Escrevo oriente texto com o coração ainda aquecido depois de uma mergulho transformadora no Tocantins. Fui ao estado a invitação da Secretaria de Instrução, principalmente de seu Núcleo de Instrução Escolar Quilombola e Instrução para Relações Étnico-Raciais (Neeq-Erer), para participar do 1º Seminário de Instrução Antirracista. Foi minha primeira vez ali —e não poderia ter sido mais privativo.
Em Palmas, conversei com centenas de educadores e educadoras da rede pública estadual, que me receberam com imenso carinho e atenção. Ao mesmo tempo que foi uma honra saber que muitos viajaram dois dias para chegar e levariam mais dois para voltar a suas comunidades, esse oferecido também me fez refletir, uma vez mais, sobre a vastidão do Brasil e suas complexidades, que tornam cada região única.
A programação do evento foi intensa e potente. Jovens da histórica cidade de Natividade apresentaram um espetáculo de suça, dança típica sítio. Encantei-me ainda com o show da orquestra Vozes de Ébano —um trio formado por mulheres negras de Palmas, todas repletas de talento e presença.
No dia seguinte, acompanhada do secretário estadual de Instrução, Fábio Vaz, vivi uma emoção memorável: saber a comunidade quilombola do Mumbuca, rudimento do famoso capim dourado e terreno de Dona Miúda. Fomos recebidos pelas crianças da escola sítio com música, trova e homenagens. Saber que leem e estudam minhas obras foi uma honra difícil de trasladar em palavras.
O Parque Estadual do Jalapão, onde está localizada a comunidade do Mumbuca, é um território de fé, originalidade e memória viva. Foi ali que Dona Miúda transformou o capim copioso em arte: chapéus, bolsas, fruteiras e peças que circulam pelo Brasil.
Na comunidade, conheci histórias marcantes, uma vez que a de Tia Doutora, nome recebido aos nove anos em seguida sanar o próprio pai de um mal até logo ignoto com um chá que só ela sabe preparar. Ouvi ainda o som da viola de buriti, instrumento restrito da região, e canções eternizadas por Maurício Ribeiro, artista quilombola que morreu durante a pandemia.

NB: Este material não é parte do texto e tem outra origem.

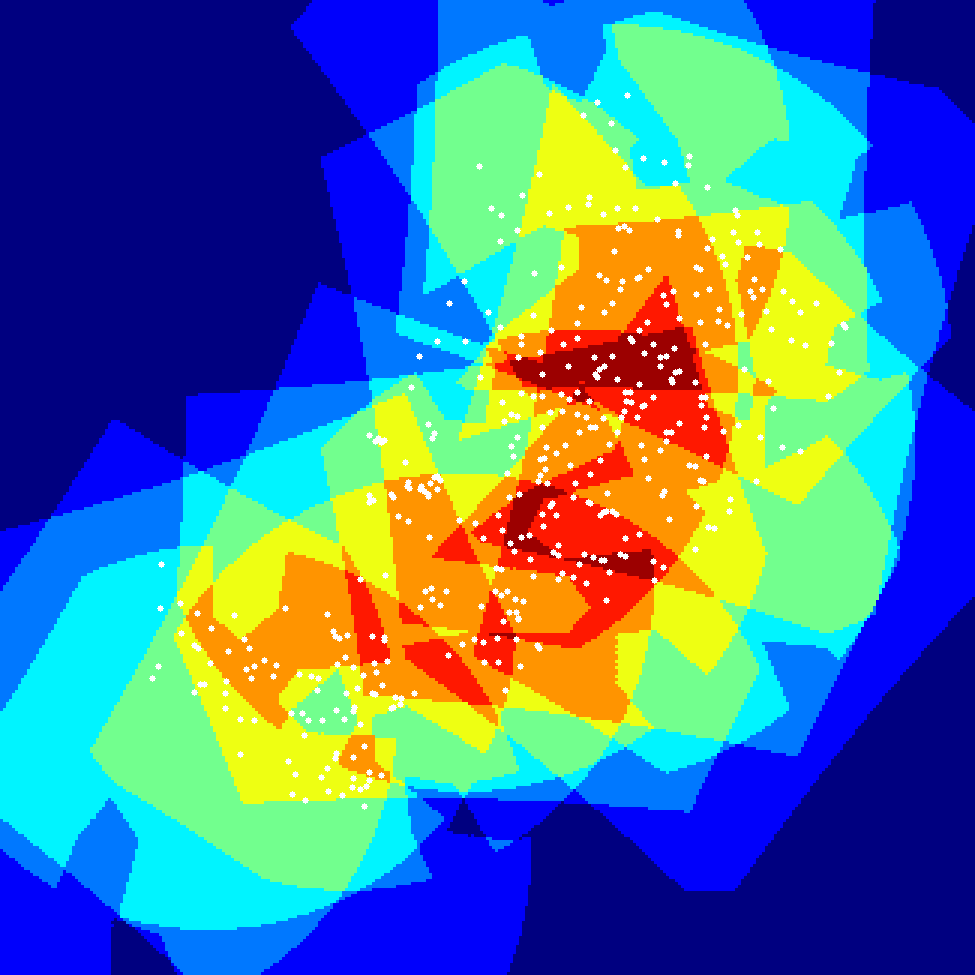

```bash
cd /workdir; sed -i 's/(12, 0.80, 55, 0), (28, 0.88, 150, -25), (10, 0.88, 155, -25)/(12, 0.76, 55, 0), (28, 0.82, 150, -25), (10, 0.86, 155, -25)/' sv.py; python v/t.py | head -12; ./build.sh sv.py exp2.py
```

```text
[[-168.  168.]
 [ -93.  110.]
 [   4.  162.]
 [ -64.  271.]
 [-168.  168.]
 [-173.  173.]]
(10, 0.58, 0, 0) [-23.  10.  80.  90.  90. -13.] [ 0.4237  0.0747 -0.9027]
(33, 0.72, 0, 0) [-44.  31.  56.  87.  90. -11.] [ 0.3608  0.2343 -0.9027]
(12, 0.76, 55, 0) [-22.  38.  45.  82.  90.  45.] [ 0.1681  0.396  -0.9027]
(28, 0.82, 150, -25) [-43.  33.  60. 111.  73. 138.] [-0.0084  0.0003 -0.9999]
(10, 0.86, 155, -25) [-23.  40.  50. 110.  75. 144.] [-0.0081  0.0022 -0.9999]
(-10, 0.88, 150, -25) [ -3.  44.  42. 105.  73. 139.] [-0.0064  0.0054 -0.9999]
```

Depois esses dias tão intensos, aproveitei o feriado para saber as belezas naturais do estado. Comecei pelo fervedouro Bela Vista, o maior da região, localizado em São Félix do Tocantins. Fervedouros são nascentes de chuva cristalina onde, independentemente da profundidade, é impossível naufragar. A pressão da chuva empurra o corpo de volta à superfície. A pressão ainda faz a chuva borbulhar, razão pela qual se deu o nome de fervedouros.
Visitei ainda as Serras Gerais, no sudeste do estado, uma região de cânions esculpidos por milhões de anos de ação das águas e dos ventos. Fiz na trilha do Cânion Seduzido um treino de contemplação e, na lagoa do Nipónico, com suas águas cristalinas, vi belezas de tirarem o fôlego. E ainda me vi imersa no encantamento que a região produz, com lugares ainda misteriosos e terreno copioso. Em conversa com moradores, soube do impacto da romance “O Outro Lado do Paraíso”, da TV Orbe, exibida em 2017, cuja gravação impulsionou o turismo e fomentou debates sobre concessões de áreas para empreendimentos uma vez que resorts, estradas e aeroportos.
Foi nesse contexto que tomei ciência do trabalho de Cida Ribeiro, liderança da Coordenação Estadual das Comunidades Quilombolas do Tocantins (Coeqto) e uma das autoras do livro “Mulheres Quilombolas: Territórios de Existências Negras Femininas”, publicado pelo selo editorial que dirijo.
Conheci Cida por meio de Selma Dealdina, da Coordenação Pátrio de Pronunciação das Comunidades Rurais Quilombolas (Conaq), com quem mantenho uma relação de longa data. Em 2021, Selma me ligou preocupada porque o governo estadual da quadra havia iniciado um processo de licença de terras no Jalapão sem consulta às populações locais. Denunciei esse processo em pilastra publicada nesta mesma Folha.
Hoje, o cenário é outro. O logo governador foi recluso, a licença foi cancelada, e o atual governo —iniciado em 2023— vem reeditando o projeto com outro espírito: ouvindo as comunidades e priorizando a preservação ambiental e cultural. Esse novo processo, feito de insignificante para cima, com diálogo e consulta às populações tradicionais, tem agradado à população sítio que vive do turismo.
Recomendo, com exaltação e carinho, que todas as pessoas se permitam viver essa experiência. O Tocantins é um lugar de muita magia.